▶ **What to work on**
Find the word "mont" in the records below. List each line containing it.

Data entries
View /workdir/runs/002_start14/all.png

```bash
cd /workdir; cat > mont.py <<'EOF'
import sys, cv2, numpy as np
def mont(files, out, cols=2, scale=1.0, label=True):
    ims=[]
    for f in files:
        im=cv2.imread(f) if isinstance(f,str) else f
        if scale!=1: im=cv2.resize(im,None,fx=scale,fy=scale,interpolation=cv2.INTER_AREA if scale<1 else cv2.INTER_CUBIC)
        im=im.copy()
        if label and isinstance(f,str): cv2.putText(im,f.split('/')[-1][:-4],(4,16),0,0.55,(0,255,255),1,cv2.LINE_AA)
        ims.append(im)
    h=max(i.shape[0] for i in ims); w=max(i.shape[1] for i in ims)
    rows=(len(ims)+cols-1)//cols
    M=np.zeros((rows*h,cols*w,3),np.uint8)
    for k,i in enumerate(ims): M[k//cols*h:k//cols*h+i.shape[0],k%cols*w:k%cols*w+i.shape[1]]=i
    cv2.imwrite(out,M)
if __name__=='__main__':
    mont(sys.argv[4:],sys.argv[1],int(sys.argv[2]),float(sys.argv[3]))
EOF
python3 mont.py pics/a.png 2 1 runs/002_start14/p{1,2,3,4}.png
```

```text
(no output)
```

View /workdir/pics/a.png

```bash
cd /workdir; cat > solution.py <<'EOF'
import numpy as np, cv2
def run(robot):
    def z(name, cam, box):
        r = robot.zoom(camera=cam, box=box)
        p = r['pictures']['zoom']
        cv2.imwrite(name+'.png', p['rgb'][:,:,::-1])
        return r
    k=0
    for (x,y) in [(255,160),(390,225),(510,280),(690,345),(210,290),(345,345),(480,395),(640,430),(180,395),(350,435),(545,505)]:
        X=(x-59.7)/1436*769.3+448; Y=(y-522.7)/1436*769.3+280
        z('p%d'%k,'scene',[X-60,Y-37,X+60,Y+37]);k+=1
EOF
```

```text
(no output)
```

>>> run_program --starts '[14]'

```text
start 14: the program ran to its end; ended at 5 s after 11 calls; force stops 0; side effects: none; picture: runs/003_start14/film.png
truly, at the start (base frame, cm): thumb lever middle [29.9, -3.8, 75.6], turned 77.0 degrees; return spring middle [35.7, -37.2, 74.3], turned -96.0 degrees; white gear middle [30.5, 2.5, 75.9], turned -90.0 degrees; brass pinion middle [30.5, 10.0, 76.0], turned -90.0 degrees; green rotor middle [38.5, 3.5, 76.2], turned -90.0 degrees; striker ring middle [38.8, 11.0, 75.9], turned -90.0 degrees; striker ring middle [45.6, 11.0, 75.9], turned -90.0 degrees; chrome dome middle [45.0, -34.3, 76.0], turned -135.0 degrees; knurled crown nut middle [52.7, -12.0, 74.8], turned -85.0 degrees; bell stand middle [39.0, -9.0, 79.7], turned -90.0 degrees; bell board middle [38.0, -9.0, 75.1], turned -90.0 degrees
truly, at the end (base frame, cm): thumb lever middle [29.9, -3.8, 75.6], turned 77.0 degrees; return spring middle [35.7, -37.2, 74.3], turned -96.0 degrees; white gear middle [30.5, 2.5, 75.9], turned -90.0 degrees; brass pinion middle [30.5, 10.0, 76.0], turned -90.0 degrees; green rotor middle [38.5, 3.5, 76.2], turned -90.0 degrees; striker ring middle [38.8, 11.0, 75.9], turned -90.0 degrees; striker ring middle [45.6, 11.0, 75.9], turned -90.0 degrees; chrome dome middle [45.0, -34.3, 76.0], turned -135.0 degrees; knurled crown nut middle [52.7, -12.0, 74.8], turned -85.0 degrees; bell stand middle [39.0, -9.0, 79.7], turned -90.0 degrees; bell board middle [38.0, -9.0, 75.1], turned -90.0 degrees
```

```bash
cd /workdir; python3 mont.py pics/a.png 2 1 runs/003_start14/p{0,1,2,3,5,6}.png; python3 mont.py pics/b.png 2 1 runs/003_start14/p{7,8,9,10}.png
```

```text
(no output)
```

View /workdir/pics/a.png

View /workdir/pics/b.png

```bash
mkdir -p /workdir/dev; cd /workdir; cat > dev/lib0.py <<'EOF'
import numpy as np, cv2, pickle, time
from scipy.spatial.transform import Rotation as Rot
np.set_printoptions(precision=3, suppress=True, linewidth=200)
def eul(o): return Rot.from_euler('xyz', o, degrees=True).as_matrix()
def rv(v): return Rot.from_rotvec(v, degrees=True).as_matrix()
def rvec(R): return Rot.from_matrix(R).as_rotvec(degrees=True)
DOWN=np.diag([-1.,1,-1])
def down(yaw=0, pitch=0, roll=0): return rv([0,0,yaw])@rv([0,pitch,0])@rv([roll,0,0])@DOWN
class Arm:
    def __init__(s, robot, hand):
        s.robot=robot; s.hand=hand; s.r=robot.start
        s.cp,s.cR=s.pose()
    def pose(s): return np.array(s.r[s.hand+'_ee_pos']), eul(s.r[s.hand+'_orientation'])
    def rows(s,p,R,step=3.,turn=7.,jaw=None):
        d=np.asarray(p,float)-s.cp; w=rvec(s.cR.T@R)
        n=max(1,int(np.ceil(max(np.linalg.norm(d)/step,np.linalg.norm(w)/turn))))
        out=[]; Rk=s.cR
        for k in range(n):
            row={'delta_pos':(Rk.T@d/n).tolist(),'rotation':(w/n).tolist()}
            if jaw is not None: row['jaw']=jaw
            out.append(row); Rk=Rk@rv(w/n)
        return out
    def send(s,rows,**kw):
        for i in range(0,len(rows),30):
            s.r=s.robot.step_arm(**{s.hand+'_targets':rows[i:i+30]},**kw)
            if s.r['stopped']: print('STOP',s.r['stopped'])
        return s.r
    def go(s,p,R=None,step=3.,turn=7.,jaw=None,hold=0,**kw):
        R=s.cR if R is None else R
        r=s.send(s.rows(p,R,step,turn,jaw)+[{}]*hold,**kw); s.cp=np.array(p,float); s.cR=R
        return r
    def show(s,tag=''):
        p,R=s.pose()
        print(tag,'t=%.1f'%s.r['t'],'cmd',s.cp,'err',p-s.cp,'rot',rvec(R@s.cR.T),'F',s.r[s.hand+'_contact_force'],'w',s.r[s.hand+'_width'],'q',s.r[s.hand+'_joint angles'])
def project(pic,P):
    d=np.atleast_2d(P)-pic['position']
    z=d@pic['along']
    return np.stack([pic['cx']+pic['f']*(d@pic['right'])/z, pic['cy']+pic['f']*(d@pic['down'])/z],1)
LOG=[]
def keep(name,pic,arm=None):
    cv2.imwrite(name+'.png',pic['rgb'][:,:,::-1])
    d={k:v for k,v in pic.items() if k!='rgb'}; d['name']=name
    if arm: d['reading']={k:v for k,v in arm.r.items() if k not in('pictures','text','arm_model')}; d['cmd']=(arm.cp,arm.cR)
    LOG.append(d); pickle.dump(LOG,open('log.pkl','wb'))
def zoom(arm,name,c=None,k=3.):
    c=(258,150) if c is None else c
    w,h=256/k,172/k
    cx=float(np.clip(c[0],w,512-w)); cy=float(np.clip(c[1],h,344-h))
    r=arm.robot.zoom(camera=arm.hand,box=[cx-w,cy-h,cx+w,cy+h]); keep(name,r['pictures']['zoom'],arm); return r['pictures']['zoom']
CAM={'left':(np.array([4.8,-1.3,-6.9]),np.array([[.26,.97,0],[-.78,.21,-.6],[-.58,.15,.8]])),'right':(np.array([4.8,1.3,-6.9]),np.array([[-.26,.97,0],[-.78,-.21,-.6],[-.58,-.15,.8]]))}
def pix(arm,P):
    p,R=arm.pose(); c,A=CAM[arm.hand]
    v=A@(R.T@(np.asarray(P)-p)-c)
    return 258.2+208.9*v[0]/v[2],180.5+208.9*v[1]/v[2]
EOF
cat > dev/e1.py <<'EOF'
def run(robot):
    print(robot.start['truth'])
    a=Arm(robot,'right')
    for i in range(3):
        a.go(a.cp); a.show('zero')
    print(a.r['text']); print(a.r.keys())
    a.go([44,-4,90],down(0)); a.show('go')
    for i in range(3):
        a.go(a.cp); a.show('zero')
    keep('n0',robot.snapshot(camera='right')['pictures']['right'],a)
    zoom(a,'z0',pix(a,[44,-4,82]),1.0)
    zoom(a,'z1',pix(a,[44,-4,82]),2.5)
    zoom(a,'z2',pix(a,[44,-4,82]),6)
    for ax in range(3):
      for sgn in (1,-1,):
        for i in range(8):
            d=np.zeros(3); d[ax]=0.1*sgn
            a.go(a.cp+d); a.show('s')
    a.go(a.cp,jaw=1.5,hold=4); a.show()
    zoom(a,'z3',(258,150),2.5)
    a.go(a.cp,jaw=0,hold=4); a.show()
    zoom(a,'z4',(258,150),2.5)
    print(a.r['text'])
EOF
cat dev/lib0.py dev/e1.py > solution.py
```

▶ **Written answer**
cd /workdir; cat > mont.py <<'EOF'
def mont(files, out, cols=2, scale=1.0, label=True):
    mont(sys.argv[4:],sys.argv[1],int(sys.argv[2]),float(sys.argv[3]))
python3 mont.py pics/a.png 2 1 runs/002_start14/p{1,2,3,4}.png
cd /workdir; python3 mont.py pics/a.png 2 1 runs/003_start14/p{0,1,2,3,5,6}.png; python3 mont.py pics/b.png 2 1 runs/003_start14/p{7,8,9,10}.png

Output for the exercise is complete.